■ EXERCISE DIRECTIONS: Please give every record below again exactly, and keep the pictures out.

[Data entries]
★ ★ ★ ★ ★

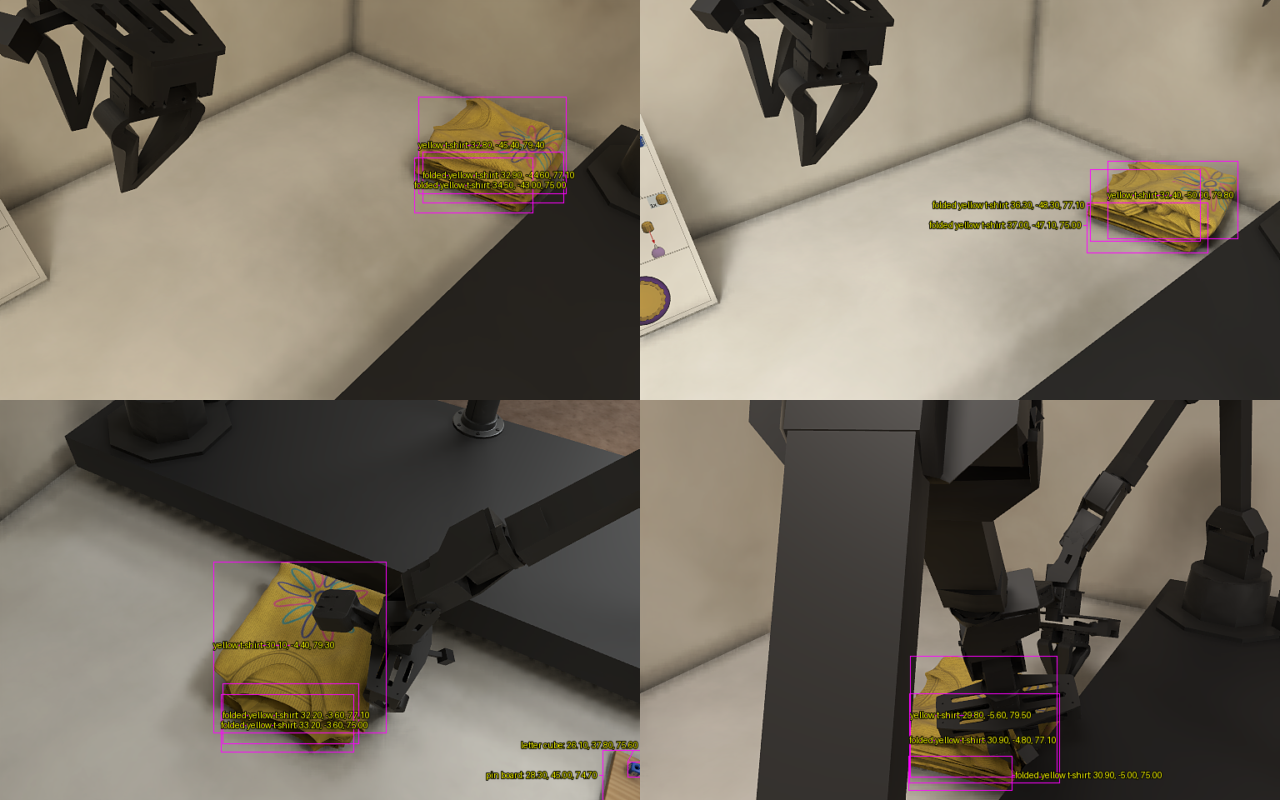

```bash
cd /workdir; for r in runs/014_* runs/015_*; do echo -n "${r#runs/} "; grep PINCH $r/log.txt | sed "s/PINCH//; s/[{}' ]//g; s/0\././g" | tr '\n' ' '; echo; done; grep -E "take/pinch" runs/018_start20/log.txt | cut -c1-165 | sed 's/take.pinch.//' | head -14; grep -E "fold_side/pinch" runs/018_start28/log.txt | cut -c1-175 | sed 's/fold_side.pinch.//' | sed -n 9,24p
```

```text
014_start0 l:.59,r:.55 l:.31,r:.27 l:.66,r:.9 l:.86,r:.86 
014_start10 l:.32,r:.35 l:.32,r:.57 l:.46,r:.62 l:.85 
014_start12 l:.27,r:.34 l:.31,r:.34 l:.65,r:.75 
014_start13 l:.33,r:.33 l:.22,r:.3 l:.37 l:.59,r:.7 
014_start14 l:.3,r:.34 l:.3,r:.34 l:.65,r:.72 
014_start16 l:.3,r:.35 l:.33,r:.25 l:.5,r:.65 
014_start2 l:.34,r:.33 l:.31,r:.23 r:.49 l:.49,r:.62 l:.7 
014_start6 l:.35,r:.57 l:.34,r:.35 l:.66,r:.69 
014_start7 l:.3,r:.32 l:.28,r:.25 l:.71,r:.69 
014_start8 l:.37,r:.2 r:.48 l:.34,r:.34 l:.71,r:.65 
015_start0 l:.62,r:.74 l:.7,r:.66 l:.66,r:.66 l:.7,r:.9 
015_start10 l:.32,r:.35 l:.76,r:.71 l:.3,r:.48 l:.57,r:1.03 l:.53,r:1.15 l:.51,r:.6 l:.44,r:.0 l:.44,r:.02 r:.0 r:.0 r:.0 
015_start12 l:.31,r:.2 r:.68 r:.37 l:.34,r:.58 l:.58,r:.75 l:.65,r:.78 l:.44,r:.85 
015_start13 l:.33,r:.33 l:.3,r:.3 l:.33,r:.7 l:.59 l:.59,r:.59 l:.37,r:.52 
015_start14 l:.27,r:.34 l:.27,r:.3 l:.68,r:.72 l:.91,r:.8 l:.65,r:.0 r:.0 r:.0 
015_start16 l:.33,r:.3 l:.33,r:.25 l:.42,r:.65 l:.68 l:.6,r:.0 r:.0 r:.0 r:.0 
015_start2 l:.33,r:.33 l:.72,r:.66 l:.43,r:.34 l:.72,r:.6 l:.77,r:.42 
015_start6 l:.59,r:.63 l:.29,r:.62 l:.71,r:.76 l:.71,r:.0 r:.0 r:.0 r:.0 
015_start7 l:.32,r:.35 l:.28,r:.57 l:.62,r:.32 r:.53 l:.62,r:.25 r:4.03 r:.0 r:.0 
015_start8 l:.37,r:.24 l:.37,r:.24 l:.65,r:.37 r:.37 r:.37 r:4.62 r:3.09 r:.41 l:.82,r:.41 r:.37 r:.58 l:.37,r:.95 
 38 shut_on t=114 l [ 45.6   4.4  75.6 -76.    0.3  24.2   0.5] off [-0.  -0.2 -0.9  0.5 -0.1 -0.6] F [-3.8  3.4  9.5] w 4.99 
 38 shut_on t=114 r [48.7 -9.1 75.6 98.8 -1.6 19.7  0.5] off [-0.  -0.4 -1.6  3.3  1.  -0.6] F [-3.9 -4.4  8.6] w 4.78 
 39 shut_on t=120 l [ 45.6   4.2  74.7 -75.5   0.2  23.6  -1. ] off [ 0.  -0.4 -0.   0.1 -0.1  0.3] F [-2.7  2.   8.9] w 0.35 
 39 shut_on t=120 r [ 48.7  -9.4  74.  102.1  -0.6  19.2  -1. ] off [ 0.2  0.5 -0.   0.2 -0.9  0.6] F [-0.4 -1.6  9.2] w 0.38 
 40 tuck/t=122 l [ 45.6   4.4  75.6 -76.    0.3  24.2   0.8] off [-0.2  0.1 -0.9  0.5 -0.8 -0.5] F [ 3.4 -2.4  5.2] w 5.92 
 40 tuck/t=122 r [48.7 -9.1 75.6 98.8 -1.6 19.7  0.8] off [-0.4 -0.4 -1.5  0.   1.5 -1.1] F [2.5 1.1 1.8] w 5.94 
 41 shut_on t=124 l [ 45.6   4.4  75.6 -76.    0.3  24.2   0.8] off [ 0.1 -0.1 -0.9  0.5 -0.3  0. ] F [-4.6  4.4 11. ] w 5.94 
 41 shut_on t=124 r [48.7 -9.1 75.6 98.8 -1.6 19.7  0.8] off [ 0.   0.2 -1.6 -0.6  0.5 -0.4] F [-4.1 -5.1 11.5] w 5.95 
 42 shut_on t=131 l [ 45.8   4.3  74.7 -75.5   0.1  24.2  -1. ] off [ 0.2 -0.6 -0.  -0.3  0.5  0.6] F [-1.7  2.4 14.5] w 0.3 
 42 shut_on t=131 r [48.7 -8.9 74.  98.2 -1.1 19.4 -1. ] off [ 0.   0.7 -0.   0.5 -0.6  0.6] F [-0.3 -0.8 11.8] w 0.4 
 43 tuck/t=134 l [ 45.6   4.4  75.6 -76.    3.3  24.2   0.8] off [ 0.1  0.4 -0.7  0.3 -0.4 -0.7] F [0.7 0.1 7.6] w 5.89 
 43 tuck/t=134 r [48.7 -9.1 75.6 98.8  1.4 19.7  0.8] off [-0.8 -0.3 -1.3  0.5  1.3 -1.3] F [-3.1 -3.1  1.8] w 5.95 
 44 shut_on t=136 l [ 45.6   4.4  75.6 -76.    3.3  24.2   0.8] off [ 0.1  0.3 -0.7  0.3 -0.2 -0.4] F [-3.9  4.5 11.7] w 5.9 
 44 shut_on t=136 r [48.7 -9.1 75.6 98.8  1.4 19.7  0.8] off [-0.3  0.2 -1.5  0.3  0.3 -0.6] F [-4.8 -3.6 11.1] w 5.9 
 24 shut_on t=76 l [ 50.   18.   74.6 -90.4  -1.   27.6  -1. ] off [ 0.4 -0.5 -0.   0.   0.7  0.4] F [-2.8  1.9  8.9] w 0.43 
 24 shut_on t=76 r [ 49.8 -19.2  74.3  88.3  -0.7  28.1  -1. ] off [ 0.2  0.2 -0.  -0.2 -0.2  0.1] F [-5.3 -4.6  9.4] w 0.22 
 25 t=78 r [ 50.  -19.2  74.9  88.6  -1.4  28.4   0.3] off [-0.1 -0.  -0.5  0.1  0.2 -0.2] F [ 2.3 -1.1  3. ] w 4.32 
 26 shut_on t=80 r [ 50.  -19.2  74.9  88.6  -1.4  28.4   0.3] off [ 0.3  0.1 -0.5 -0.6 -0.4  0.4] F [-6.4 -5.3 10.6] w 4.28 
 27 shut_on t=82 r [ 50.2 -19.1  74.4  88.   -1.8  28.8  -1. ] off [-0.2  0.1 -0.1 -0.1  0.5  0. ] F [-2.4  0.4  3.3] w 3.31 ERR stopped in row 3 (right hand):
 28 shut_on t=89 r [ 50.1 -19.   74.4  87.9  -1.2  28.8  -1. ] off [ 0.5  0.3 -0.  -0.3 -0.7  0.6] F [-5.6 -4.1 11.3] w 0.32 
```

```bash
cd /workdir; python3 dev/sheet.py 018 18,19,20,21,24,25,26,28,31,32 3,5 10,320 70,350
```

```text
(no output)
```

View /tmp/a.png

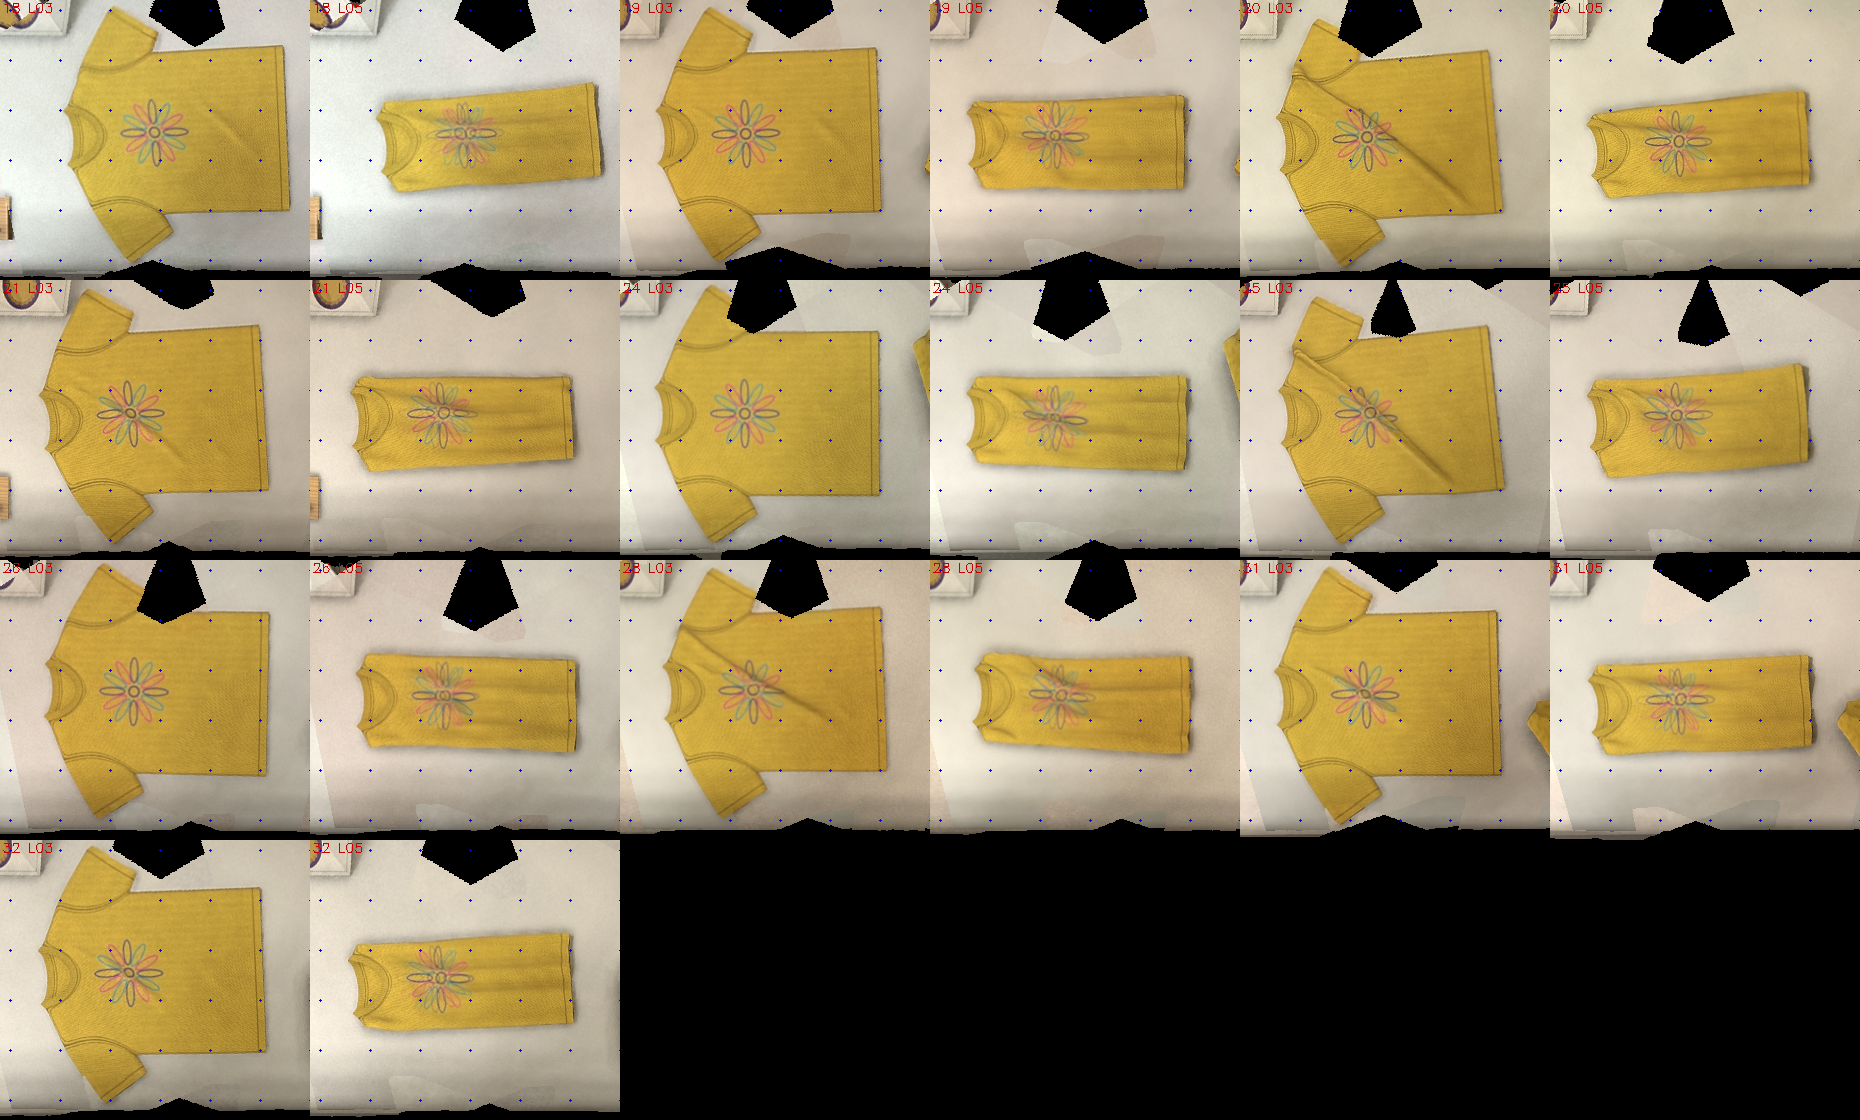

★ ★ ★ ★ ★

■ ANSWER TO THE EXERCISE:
```bash
cd /workdir; for r in runs/014_* runs/015_*; do echo -n "${r#runs/} "; grep PINCH $r/log.txt | sed "s/PINCH//; s/[{}' ]//g; s/0\././g" | tr '\n' ' '; echo; done; grep -E "take/pinch" runs/018_start20/log.txt | cut -c1-165 | sed 's/take.pinch.//' | head -14; grep -E "fold_side/pinch" runs/018_start28/log.txt | cut -c1-175 | sed 's/fold_side.pinch.//' | sed -n 9,24p
```

```text
014_start0 l:.59,r:.55 l:.31,r:.27 l:.66,r:.9 l:.86,r:.86 
014_start10 l:.32,r:.35 l:.32,r:.57 l:.46,r:.62 l:.85 
014_start12 l:.27,r:.34 l:.31,r:.34 l:.65,r:.75 
014_start13 l:.33,r:.33 l:.22,r:.3 l:.37 l:.59,r:.7 
014_start14 l:.3,r:.34 l:.3,r:.34 l:.65,r:.72 
014_start16 l:.3,r:.35 l:.33,r:.25 l:.5,r:.65 
014_start2 l:.34,r:.33 l:.31,r:.23 r:.49 l:.49,r:.62 l:.7 
014_start6 l:.35,r:.57 l:.34,r:.35 l:.66,r:.69 
014_start7 l:.3,r:.32 l:.28,r:.25 l:.71,r:.69 
014_start8 l:.37,r:.2 r:.48 l:.34,r:.34 l:.71,r:.65 
015_start0 l:.62,r:.74 l:.7,r:.66 l:.66,r:.66 l:.7,r:.9 
015_start10 l:.32,r:.35 l:.76,r:.71 l:.3,r:.48 l:.57,r:1.03 l:.53,r:1.15 l:.51,r:.6 l:.44,r:.0 l:.44,r:.02 r:.0 r:.0 r:.0 
015_start12 l:.31,r:.2 r:.68 r:.37 l:.34,r:.58 l:.58,r:.75 l:.65,r:.78 l:.44,r:.85 
015_start13 l:.33,r:.33 l:.3,r:.3 l:.33,r:.7 l:.59 l:.59,r:.59 l:.37,r:.52 
015_start14 l:.27,r:.34 l:.27,r:.3 l:.68,r:.72 l:.91,r:.8 l:.65,r:.0 r:.0 r:.0 
015_start16 l:.33,r:.3 l:.33,r:.25 l:.42,r:.65 l:.68 l:.6,r:.0 r:.0 r:.0 r:.0 
015_start2 l:.33,r:.33 l:.72,r:.66 l:.43,r:.34 l:.72,r:.6 l:.77,r:.42 
015_start6 l:.59,r:.63 l:.29,r:.62 l:.71,r:.76 l:.71,r:.0 r:.0 r:.0 r:.0 
015_start7 l:.32,r:.35 l:.28,r:.57 l:.62,r:.32 r:.53 l:.62,r:.25 r:4.03 r:.0 r:.0 
015_start8 l:.37,r:.24 l:.37,r:.24 l:.65,r:.37 r:.37 r:.37 r:4.62 r:3.09 r:.41 l:.82,r:.41 r:.37 r:.58 l:.37,r:.95 
 38 shut_on t=114 l [ 45.6   4.4  75.6 -76.    0.3  24.2   0.5] off [-0.  -0.2 -0.9  0.5 -0.1 -0.6] F [-3.8  3.4  9.5] w 4.99 
 38 shut_on t=114 r [48.7 -9.1 75.6 98.8 -1.6 19.7  0.5] off [-0.  -0.4 -1.6  3.3  1.  -0.6] F [-3.9 -4.4  8.6] w 4.78 
 39 shut_on t=120 l [ 45.6   4.2  74.7 -75.5   0.2  23.6  -1. ] off [ 0.  -0.4 -0.   0.1 -0.1  0.3] F [-2.7  2.   8.9] w 0.35 
 39 shut_on t=120 r [ 48.7  -9.4  74.  102.1  -0.6  19.2  -1. ] off [ 0.2  0.5 -0.   0.2 -0.9  0.6] F [-0.4 -1.6  9.2] w 0.38 
 40 tuck/t=122 l [ 45.6   4.4  75.6 -76.    0.3  24.2   0.8] off [-0.2  0.1 -0.9  0.5 -0.8 -0.5] F [ 3.4 -2.4  5.2] w 5.92 
 40 tuck/t=122 r [48.7 -9.1 75.6 98.8 -1.6 19.7  0.8] off [-0.4 -0.4 -1.5  0.   1.5 -1.1] F [2.5 1.1 1.8] w 5.94 
 41 shut_on t=124 l [ 45.6   4.4  75.6 -76.    0.3  24.2   0.8] off [ 0.1 -0.1 -0.9  0.5 -0.3  0. ] F [-4.6  4.4 11. ] w 5.94 
 41 shut_on t=124 r [48.7 -9.1 75.6 98.8 -1.6 19.7  0.8] off [ 0.   0.2 -1.6 -0.6  0.5 -0.4] F [-4.1 -5.1 11.5] w 5.95 
 42 shut_on t=131 l [ 45.8   4.3  74.7 -75.5   0.1  24.2  -1. ] off [ 0.2 -0.6 -0.  -0.3  0.5  0.6] F [-1.7  2.4 14.5] w 0.3 
 42 shut_on t=131 r [48.7 -8.9 74.  98.2 -1.1 19.4 -1. ] off [ 0.   0.7 -0.   0.5 -0.6  0.6] F [-0.3 -0.8 11.8] w 0.4 
 43 tuck/t=134 l [ 45.6   4.4  75.6 -76.    3.3  24.2   0.8] off [ 0.1  0.4 -0.7  0.3 -0.4 -0.7] F [0.7 0.1 7.6] w 5.89 
 43 tuck/t=134 r [48.7 -9.1 75.6 98.8  1.4 19.7  0.8] off [-0.8 -0.3 -1.3  0.5  1.3 -1.3] F [-3.1 -3.1  1.8] w 5.95 
 44 shut_on t=136 l [ 45.6   4.4  75.6 -76.    3.3  24.2   0.8] off [ 0.1  0.3 -0.7  0.3 -0.2 -0.4] F [-3.9  4.5 11.7] w 5.9 
 44 shut_on t=136 r [48.7 -9.1 75.6 98.8  1.4 19.7  0.8] off [-0.3  0.2 -1.5  0.3  0.3 -0.6] F [-4.8 -3.6 11.1] w 5.9 
 24 shut_on t=76 l [ 50.   18.   74.6 -90.4  -1.   27.6  -1. ] off [ 0.4 -0.5 -0.   0.   0.7  0.4] F [-2.8  1.9  8.9] w 0.43 
 24 shut_on t=76 r [ 49.8 -19.2  74.3  88.3  -0.7  28.1  -1. ] off [ 0.2  0.2 -0.  -0.2 -0.2  0.1] F [-5.3 -4.6  9.4] w 0.22 
 25 t=78 r [ 50.  -19.2  74.9  88.6  -1.4  28.4   0.3] off [-0.1 -0.  -0.5  0.1  0.2 -0.2] F [ 2.3 -1.1  3. ] w 4.32 
 26 shut_on t=80 r [ 50.  -19.2  74.9  88.6  -1.4  28.4   0.3] off [ 0.3  0.1 -0.5 -0.6 -0.4  0.4] F [-6.4 -5.3 10.6] w 4.28 
 27 shut_on t=82 r [ 50.2 -19.1  74.4  88.   -1.8  28.8  -1. ] off [-0.2  0.1 -0.1 -0.1  0.5  0. ] F [-2.4  0.4  3.3] w 3.31 ERR stopped in row 3 (right hand):
 28 shut_on t=89 r [ 50.1 -19.   74.4  87.9  -1.2  28.8  -1. ] off [ 0.5  0.3 -0.  -0.3 -0.7  0.6] F [-5.6 -4.1 11.3] w 0.32 
```

```bash
cd /workdir; python3 dev/sheet.py 018 18,19,20,21,24,25,26,28,31,32 3,5 10,320 70,350
```

```text
(no output)
```

View /tmp/a.png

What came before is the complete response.